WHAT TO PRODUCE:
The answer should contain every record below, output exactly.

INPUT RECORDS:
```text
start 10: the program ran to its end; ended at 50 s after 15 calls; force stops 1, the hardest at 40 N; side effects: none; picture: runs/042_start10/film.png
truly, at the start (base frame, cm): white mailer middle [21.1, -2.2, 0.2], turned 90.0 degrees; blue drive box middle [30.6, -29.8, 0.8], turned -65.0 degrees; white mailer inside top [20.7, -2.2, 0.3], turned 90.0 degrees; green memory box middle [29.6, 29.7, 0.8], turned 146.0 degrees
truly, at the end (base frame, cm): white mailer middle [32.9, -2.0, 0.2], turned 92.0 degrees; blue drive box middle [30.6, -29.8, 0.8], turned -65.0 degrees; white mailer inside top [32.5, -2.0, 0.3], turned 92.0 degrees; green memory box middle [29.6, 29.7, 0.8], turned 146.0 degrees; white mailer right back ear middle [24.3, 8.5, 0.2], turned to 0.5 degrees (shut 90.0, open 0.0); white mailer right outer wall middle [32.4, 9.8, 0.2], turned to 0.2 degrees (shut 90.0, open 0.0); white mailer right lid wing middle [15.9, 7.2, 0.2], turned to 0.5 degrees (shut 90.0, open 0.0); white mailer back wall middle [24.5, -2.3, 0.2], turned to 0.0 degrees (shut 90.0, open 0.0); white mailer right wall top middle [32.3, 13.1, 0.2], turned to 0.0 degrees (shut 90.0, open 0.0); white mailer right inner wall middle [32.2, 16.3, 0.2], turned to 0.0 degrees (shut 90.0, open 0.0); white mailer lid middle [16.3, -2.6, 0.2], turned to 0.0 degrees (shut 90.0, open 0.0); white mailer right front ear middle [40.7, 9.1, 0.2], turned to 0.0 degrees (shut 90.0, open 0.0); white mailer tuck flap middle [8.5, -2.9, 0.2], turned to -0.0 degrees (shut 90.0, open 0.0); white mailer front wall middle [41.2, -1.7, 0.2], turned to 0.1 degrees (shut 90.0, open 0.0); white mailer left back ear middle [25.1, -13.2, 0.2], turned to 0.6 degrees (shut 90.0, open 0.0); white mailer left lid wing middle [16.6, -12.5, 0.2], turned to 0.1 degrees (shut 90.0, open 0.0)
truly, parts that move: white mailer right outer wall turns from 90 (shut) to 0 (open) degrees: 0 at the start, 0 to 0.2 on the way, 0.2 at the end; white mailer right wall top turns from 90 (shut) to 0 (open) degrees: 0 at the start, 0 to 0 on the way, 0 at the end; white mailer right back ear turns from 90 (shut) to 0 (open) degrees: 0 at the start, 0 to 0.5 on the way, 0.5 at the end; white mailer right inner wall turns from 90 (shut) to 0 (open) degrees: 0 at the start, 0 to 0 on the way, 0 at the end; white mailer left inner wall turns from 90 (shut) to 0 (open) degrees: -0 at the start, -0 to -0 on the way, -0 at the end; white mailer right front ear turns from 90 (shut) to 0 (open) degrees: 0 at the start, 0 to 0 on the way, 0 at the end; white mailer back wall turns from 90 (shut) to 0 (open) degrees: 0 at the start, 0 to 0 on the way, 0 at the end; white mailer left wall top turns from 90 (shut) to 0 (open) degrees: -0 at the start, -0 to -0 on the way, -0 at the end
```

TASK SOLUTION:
```text
start 10: the program ran to its end; ended at 50 s after 15 calls; force stops 1, the hardest at 40 N; side effects: none; picture: runs/042_start10/film.png
truly, at the start (base frame, cm): white mailer middle [21.1, -2.2, 0.2], turned 90.0 degrees; blue drive box middle [30.6, -29.8, 0.8], turned -65.0 degrees; white mailer inside top [20.7, -2.2, 0.3], turned 90.0 degrees; green memory box middle [29.6, 29.7, 0.8], turned 146.0 degrees
truly, at the end (base frame, cm): white mailer middle [32.9, -2.0, 0.2], turned 92.0 degrees; blue drive box middle [30.6, -29.8, 0.8], turned -65.0 degrees; white mailer inside top [32.5, -2.0, 0.3], turned 92.0 degrees; green memory box middle [29.6, 29.7, 0.8], turned 146.0 degrees; white mailer right back ear middle [24.3, 8.5, 0.2], turned to 0.5 degrees (shut 90.0, open 0.0); white mailer right outer wall middle [32.4, 9.8, 0.2], turned to 0.2 degrees (shut 90.0, open 0.0); white mailer right lid wing middle [15.9, 7.2, 0.2], turned to 0.5 degrees (shut 90.0, open 0.0); white mailer back wall middle [24.5, -2.3, 0.2], turned to 0.0 degrees (shut 90.0, open 0.0); white mailer right wall top middle [32.3, 13.1, 0.2], turned to 0.0 degrees (shut 90.0, open 0.0); white mailer right inner wall middle [32.2, 16.3, 0.2], turned to 0.0 degrees (shut 90.0, open 0.0); white mailer lid middle [16.3, -2.6, 0.2], turned to 0.0 degrees (shut 90.0, open 0.0); white mailer right front ear middle [40.7, 9.1, 0.2], turned to 0.0 degrees (shut 90.0, open 0.0); white mailer tuck flap middle [8.5, -2.9, 0.2], turned to -0.0 degrees (shut 90.0, open 0.0); white mailer front wall middle [41.2, -1.7, 0.2], turned to 0.1 degrees (shut 90.0, open 0.0); white mailer left back ear middle [25.1, -13.2, 0.2], turned to 0.6 degrees (shut 90.0, open 0.0); white mailer left lid wing middle [16.6, -12.5, 0.2], turned to 0.1 degrees (shut 90.0, open 0.0)
truly, parts that move: white mailer right outer wall turns from 90 (shut) to 0 (open) degrees: 0 at the start, 0 to 0.2 on the way, 0.2 at the end; white mailer right wall top turns from 90 (shut) to 0 (open) degrees: 0 at the start, 0 to 0 on the way, 0 at the end; white mailer right back ear turns from 90 (shut) to 0 (open) degrees: 0 at the start, 0 to 0.5 on the way, 0.5 at the end; white mailer right inner wall turns from 90 (shut) to 0 (open) degrees: 0 at the start, 0 to 0 on the way, 0 at the end; white mailer left inner wall turns from 90 (shut) to 0 (open) degrees: -0 at the start, -0 to -0 on the way, -0 at the end; white mailer right front ear turns from 90 (shut) to 0 (open) degrees: 0 at the start, 0 to 0 on the way, 0 at the end; white mailer back wall turns from 90 (shut) to 0 (open) degrees: 0 at the start, 0 to 0 on the way, 0 at the end; white mailer left wall top turns from 90 (shut) to 0 (open) degrees: -0 at the start, -0 to -0 on the way, -0 at the end
```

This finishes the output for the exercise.